I had been in my new room for days now.
Maybe it was a metaphor for the madness of the man who killed my mother?
Maybe PJ was telling me that I needed to wake up and see that things were still alive and moving around me, even though my mom was gone and I felt so all alone?
Maybe he meant something else, and I was just too dumb to understand?
But then I remembered what Private Jackson stood for, what he was all about—all of the Zen stuff.
I instantly understood that PJ woke up in the middle of the night and heard squirrels in his bedroom walls, so he took a mental snapshot of the moment and wrote me a haiku.
Nothing more.
The moment just was—free of the emotions and judgments or any of the other illusionary things we humans feel the need to attach to everything we encounter.
Reading Private Jackson’s haikus after my mother’s murder—I totally got why he had been writing haikus all this time, ever since ’Nam, training his mind to allow things to exist without all of the complicated emotional baggage.
Everything simply is—always and forever.
THE FALLEN LEAF FLIES
LIKE A YOUNG ICARUS AND
THEN DISINTEGRATES
I totally get haikus now. True.
And Private Jackson is my favorite writer.
CHAPTER 25
“Father Chee?”
“Yes, Amber?”
“Why does God allow horrible things to happen to good people?”
“I don’t know.”
CHAPTER 26
One day—on Donna’s iPod—I listen to Dinosaur Jr.’s “Puke and Cry” a million times in a row. I just set it to repeat the one song over and over again, and then I listen for several hours—tripping out.
I pretend that the lead singer—J Mascis—is singing me the song over and over again from Donna’s living room downstairs. Mascis—who has long silver hair, because he is old now—keeps on singing, “Come on down. Come on down. Come on down,” like he really wants me to come down from my little cocoon of haikus and misery.
I don’t come down, but I like pretending there is an obscure rock star who wants me to.
The battery finally runs out, and when I take the headphones off, my ears are ringing, J Mascis is gone, and Donna is calling to me, asking me if I want some soup.
CHAPTER 27
“Father Chee?”
“Yes, Amber?”
“When will it stop hurting so badly?”
“I don’t know.”
CHAPTER 28
GRASS TEA BOILED AND DRUNK
MY DOG ROLLS THROUGH TOMORROW’S
CUP—THERE’S ENDLESS TEA
CHAPTER 29
After a month or so, Old Man Linder pays me a visit on behalf of the entire Methodist Home.
Donna comes into my room and says that I have to come down to see Old Man Linder because he can’t walk up steps. Donna’s murder trial ended a week or so ago and she has taken some time off from work to care for me, which I told her not to do. She dotes on me now, even though I hardly talk to her.
“I only go down once a day to check the mail,” I tell Donna. “Tell Old Man Linder he’ll have to come up here if he wants to talk to me.”
“The man has tubes running up his nose and is attached to an oxygen—”
“Yeah, I know him,” I say, like a total cat.
“He can’t walk stairs. He said it could kill him, but he really wants to talk to you, Amber. I don’t think he leaves the home much. Please just come down. He’s an old man and I think it might be good for you to—”
“No,” I say. “Tell him he can come back tomorrow around one fifteen when I’ll be checking the mail. That’s when I will next come downstairs.”
“Amber, what’s happening to you?” Donna says in this really dramatic fashion that pisses me off.
When I don’t answer, she leaves.
Ten minutes later, Donna returns and hands me a cup of hot cocoa and a Snickers bar, and then shakes her head at me before exiting my poetry cocoon.
I hear Old Man Linder breathing really hard on the steps.
One footstep, clunk, heavy breathing.
One footstep, clunk, heavy breathing.
One footstep, clunk, heavy breathing.
His oxygen tank makes an awful clunk each time he sets it on a higher step.
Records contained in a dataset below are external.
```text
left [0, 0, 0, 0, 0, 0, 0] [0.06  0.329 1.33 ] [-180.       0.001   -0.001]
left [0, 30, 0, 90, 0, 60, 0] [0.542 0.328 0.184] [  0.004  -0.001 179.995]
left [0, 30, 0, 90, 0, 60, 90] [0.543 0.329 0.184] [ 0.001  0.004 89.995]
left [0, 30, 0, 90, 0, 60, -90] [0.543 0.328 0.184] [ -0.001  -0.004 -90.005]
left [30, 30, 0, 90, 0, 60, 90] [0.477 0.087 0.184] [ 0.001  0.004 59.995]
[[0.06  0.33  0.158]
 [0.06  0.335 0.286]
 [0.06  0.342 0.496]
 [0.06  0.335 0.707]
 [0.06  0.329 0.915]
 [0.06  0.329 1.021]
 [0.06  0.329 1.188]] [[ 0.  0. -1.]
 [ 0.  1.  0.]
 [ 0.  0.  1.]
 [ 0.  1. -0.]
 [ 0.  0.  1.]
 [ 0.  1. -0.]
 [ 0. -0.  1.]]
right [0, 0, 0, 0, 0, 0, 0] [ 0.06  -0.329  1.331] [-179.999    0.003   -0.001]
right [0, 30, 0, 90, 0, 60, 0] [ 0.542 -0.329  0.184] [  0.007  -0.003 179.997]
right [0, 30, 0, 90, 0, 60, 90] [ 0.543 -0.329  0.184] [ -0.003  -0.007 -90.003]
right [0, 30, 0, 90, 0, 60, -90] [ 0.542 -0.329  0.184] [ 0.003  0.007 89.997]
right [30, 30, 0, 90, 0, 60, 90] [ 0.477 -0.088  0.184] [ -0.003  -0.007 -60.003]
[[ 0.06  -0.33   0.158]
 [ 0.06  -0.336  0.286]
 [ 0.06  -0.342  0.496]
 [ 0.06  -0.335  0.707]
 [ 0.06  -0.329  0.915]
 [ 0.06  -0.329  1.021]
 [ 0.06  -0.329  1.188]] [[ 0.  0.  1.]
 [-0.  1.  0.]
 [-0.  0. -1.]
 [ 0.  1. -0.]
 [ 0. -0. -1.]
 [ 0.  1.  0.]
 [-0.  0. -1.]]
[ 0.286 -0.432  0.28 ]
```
“Mr. Linder,” Donna says, “perhaps—you really shouldn’t—”
“Don’t tell me what I can and can’t do! I’m old enough to be your grandfather, thank you very much!” Old Man Linder says, and then sucks in an awful breath like he has been underwater for the last two hours or something.
He and Donna fight about whether he should be walking up the steps for another few minutes before I yell, “Donna, your making him yell isn’t helping!”
And then I only hear footsteps, clunking, and heavy breathing.
When Old Man Linder reaches the top of the stairs, he looks like he might fall backward and die. His face is completely white, which makes me feel like a total cat, so I walk into the hallway, grab his arm, and escort him into my room.